A CSL vice-president, Andrea Douglas, said the sweeping reduction in the types of 457 visas showed how the Turnbull government’s laudable innovation policies – including the $500 million Biomedical Translation Fund – can be undermined by changes in other areas.
“Our message is, it could be very devastating but we are confident we can work with the government on it. We understand that on the 1st of July they’ll come out with a revised list of occupations. We are hopeful that in discussions with CSL and others that list will become more palatable to medical research and biotech,” Dr Douglas told The Australian Financial Review.
CSL, Australia’s most successful biotech company, has about 40 foreign workers on 457 visas in its Parkville research laboratories and Broadmeadows production plant, where it has spent more than $450 million over several years on new production facilities for its blockbuster Privigen immune deficiency therapy and Alburex albumin product.
The company has written to immigration minister Peter Dutton, industry minister Arthur Sinodinos, health minister Greg Hunt and employment minister Michaelia Cash to point out how the exclusion of skilled categories such as biochemist, microbiologist and production manager from 457 visa eligibility could hamstring its global operations.
Dr Douglas said CSL relies on being able to move highly skilled workers between its plants in the US, Europe and Australia to transfer skills and stay at the forefront of the fiercely competitive blood products market. The Broadmeadows Privigen plant is modelled on a plant in Bern, Switzerland, and its top manager and several other key executives are foreign workers on 457s.
“We have no other industry in Australia so often we do need to bring in highly skilled people from overseas because that’s where the industry is,” Dr Douglas said.
“We are expanding our capacity at Broadmeadows. We are putting in new innovative processes that are modelled on our Bern site, so we are bringing in highly skilled people from that facility to transfer that knowledge to here and that does go from the most senior people to more junior people. It’s all about trying to create that capacity in Australia so what we can make innovative products here as well.”
CSL invested in the Biomedical Translation Fund because it believed in the need for more commercialisation of research and is concerned that proposals to cap cash rebates for R&D spending by small companies under the R&D tax incentive could undermine the participation of biotech start-ups in the BTF and the effectiveness of the initiative.
Dr Douglas said CSL was thrilled with the government’s innovation push 18 months ago “but what we are finding is that policies are not necessarily working together”.

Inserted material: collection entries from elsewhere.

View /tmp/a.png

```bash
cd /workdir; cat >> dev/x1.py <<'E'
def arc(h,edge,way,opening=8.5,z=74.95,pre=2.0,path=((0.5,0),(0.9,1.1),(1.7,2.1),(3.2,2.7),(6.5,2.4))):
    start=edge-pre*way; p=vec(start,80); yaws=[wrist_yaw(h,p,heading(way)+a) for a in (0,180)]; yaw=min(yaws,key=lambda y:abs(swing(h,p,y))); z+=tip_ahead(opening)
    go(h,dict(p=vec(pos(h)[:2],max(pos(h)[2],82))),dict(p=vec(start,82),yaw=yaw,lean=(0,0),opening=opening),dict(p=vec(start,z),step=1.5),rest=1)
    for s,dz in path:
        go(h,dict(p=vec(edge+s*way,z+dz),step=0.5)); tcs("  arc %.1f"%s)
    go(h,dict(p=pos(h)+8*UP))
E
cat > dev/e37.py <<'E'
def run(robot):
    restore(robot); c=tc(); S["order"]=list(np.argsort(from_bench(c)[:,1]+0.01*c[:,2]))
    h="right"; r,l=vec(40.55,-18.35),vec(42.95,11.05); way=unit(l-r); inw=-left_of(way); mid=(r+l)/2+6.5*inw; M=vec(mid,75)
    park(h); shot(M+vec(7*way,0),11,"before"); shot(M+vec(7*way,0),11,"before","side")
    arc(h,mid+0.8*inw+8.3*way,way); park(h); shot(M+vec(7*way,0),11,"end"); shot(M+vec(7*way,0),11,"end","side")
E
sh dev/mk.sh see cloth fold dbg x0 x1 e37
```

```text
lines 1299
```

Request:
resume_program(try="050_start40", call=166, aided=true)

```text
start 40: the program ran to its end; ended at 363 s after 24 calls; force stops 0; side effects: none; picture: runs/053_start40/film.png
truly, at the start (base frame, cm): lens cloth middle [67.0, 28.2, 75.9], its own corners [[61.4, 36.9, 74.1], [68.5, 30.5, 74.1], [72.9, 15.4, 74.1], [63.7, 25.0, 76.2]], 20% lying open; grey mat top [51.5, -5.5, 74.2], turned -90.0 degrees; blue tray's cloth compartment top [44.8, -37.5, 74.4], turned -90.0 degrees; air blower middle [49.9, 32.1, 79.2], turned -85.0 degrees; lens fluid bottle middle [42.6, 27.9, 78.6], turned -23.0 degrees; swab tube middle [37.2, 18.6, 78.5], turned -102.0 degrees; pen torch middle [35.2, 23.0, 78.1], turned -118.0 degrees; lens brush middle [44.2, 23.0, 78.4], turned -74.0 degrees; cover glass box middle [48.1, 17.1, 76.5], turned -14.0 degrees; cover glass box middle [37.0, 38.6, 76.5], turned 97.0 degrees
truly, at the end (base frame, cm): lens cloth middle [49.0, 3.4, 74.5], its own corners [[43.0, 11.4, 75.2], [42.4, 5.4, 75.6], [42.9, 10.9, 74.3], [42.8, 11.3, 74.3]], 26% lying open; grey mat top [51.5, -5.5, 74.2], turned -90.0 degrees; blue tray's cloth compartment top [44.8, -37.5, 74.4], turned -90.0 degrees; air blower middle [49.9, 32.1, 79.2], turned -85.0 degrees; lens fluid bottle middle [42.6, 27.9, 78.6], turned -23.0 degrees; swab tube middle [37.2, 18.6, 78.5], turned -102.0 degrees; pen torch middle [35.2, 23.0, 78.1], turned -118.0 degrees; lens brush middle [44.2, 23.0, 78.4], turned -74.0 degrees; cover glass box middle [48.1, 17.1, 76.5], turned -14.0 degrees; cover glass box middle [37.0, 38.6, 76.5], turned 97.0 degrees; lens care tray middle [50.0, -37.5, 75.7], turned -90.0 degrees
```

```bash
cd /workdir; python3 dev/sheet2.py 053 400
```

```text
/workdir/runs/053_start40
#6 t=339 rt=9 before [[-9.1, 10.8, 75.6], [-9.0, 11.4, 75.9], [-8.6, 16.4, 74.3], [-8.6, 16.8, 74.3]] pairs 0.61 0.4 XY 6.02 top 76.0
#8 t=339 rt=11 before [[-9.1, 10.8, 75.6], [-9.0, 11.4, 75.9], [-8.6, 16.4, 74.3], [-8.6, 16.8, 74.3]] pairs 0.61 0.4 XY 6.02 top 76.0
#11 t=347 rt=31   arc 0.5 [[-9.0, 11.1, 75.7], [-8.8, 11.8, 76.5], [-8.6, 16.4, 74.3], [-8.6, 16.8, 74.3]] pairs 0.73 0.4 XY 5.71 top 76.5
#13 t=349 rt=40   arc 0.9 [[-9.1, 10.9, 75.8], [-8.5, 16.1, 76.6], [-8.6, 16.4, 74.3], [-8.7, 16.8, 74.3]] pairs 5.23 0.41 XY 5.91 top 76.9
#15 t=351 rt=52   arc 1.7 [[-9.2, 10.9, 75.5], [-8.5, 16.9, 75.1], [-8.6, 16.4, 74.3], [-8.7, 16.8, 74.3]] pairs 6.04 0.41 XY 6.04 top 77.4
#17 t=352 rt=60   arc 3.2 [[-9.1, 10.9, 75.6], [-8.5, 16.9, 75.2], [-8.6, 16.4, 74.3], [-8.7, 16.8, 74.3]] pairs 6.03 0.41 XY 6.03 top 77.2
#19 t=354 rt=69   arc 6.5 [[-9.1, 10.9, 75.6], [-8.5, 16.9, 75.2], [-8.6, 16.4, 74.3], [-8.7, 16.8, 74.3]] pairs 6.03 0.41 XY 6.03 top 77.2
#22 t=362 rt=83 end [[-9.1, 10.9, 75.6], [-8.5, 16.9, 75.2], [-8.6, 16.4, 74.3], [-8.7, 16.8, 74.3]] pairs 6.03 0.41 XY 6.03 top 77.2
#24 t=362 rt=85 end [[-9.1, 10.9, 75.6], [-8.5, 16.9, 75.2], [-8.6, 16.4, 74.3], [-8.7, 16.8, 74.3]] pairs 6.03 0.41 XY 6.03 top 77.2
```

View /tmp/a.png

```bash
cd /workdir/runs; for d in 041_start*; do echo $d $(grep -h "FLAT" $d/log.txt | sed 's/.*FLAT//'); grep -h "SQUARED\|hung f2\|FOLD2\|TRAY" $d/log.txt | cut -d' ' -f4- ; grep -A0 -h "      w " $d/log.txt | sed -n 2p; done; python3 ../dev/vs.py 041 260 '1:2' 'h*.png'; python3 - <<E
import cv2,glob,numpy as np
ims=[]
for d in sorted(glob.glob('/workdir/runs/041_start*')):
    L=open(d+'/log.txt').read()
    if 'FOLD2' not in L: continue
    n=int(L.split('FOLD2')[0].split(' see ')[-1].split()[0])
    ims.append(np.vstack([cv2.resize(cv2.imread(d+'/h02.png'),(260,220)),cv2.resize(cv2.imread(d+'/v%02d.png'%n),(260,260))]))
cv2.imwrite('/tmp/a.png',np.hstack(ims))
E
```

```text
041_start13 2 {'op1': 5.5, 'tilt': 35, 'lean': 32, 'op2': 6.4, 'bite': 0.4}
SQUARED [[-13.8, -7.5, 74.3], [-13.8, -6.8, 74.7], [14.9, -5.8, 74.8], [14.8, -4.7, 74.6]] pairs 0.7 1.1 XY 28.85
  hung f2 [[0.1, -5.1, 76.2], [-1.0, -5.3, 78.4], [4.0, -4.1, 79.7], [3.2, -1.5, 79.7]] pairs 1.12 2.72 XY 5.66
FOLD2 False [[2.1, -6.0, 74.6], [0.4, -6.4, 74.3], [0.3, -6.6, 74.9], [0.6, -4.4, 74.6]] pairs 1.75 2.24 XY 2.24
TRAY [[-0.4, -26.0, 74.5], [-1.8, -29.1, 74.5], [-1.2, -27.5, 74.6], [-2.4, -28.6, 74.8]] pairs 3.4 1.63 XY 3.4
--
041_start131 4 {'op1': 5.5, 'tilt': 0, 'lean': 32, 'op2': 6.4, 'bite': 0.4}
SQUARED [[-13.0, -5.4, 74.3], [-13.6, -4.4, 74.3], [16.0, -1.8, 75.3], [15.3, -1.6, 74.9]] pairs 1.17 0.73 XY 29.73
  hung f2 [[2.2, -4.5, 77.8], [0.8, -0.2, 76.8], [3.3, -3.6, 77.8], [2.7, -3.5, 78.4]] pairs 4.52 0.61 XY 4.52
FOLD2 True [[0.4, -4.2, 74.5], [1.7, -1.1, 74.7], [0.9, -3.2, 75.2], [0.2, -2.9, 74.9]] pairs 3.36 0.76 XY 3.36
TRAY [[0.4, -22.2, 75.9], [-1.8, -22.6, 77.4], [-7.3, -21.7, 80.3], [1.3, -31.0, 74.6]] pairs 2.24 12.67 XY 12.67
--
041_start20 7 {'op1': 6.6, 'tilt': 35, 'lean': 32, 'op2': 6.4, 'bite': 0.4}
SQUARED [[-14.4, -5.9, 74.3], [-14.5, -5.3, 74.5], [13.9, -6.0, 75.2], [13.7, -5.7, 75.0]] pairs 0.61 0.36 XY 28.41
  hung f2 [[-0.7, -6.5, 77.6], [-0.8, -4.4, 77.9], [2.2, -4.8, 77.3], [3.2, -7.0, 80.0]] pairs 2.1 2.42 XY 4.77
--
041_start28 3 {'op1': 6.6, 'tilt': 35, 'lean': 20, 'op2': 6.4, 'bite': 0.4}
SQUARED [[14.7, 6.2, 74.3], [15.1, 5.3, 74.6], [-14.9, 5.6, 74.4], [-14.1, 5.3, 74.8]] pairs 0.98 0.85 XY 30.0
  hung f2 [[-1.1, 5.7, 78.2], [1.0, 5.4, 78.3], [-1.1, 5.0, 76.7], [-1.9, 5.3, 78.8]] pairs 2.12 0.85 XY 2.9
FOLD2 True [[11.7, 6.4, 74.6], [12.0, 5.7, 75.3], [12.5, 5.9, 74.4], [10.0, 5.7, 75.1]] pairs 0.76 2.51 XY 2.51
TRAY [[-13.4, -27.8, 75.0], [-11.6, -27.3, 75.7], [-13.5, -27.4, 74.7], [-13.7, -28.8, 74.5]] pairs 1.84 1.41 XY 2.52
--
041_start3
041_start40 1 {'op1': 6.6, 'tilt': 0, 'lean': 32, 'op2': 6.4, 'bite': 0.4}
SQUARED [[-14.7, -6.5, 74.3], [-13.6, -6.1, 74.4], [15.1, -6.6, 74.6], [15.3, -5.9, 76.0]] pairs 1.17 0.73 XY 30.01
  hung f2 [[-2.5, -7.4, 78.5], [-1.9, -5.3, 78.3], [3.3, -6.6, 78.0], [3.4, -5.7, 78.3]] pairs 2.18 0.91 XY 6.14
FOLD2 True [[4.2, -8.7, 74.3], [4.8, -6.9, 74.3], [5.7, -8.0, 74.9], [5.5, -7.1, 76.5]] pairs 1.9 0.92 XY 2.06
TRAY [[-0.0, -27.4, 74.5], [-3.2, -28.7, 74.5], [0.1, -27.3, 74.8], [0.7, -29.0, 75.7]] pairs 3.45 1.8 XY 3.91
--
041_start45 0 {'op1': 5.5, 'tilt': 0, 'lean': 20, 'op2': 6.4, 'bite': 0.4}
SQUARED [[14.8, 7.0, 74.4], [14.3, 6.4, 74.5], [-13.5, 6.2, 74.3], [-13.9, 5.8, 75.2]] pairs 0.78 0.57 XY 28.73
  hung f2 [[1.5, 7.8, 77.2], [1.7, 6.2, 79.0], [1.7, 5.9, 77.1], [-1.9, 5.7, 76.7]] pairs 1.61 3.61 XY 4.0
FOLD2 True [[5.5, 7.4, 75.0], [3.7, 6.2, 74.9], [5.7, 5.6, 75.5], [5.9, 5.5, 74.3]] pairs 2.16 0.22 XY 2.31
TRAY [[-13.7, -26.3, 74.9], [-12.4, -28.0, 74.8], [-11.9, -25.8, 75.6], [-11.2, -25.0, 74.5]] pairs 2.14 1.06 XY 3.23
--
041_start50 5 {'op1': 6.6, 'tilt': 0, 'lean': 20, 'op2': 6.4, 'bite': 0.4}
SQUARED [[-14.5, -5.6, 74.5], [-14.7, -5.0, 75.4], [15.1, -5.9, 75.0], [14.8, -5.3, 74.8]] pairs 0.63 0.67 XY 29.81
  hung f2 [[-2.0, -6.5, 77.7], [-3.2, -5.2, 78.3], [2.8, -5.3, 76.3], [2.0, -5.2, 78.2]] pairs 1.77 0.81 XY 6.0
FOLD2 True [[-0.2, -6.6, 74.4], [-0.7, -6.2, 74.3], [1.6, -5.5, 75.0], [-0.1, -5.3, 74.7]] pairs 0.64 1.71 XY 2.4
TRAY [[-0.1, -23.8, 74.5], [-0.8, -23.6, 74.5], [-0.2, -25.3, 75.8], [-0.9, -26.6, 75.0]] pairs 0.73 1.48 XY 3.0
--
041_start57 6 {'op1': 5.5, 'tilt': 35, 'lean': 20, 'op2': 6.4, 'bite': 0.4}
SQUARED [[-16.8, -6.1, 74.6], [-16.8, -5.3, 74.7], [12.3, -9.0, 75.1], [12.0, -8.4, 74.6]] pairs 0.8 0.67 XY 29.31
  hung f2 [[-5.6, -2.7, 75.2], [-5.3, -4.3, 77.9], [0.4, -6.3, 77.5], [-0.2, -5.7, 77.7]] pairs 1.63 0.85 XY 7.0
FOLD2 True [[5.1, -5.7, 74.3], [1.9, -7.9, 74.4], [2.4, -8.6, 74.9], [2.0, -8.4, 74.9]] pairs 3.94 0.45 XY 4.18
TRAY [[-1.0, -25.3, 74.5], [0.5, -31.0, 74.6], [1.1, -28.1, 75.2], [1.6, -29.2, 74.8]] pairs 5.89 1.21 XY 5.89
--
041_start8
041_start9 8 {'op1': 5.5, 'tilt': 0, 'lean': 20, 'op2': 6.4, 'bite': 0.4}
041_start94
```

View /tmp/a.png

“They put in place the Biomedical Translation Fund, which we think is fantastic .. and then they make changes to R&D tax incentives which will make it harder for the BTF to work. Small companies in the biotech sector will suffer the most from caps on the refundable amount.
CSL’s Paul Perreault keeps his eye on the long game.
Courtesy of the Financial Review by Ben Potter
A classic case of the left hand not knowing what the right hand is doing. More brutally it is an example of how the political posturing to distance themselves from what they perceive has become a toxic visa program, can have unintended and potentially damaging consequences.
This re-branding action and consequent restrictions could have been easily avoided by the government adopting a robust and consistent compliance and sanction regime from the start, rather than the hit and miss system in place now.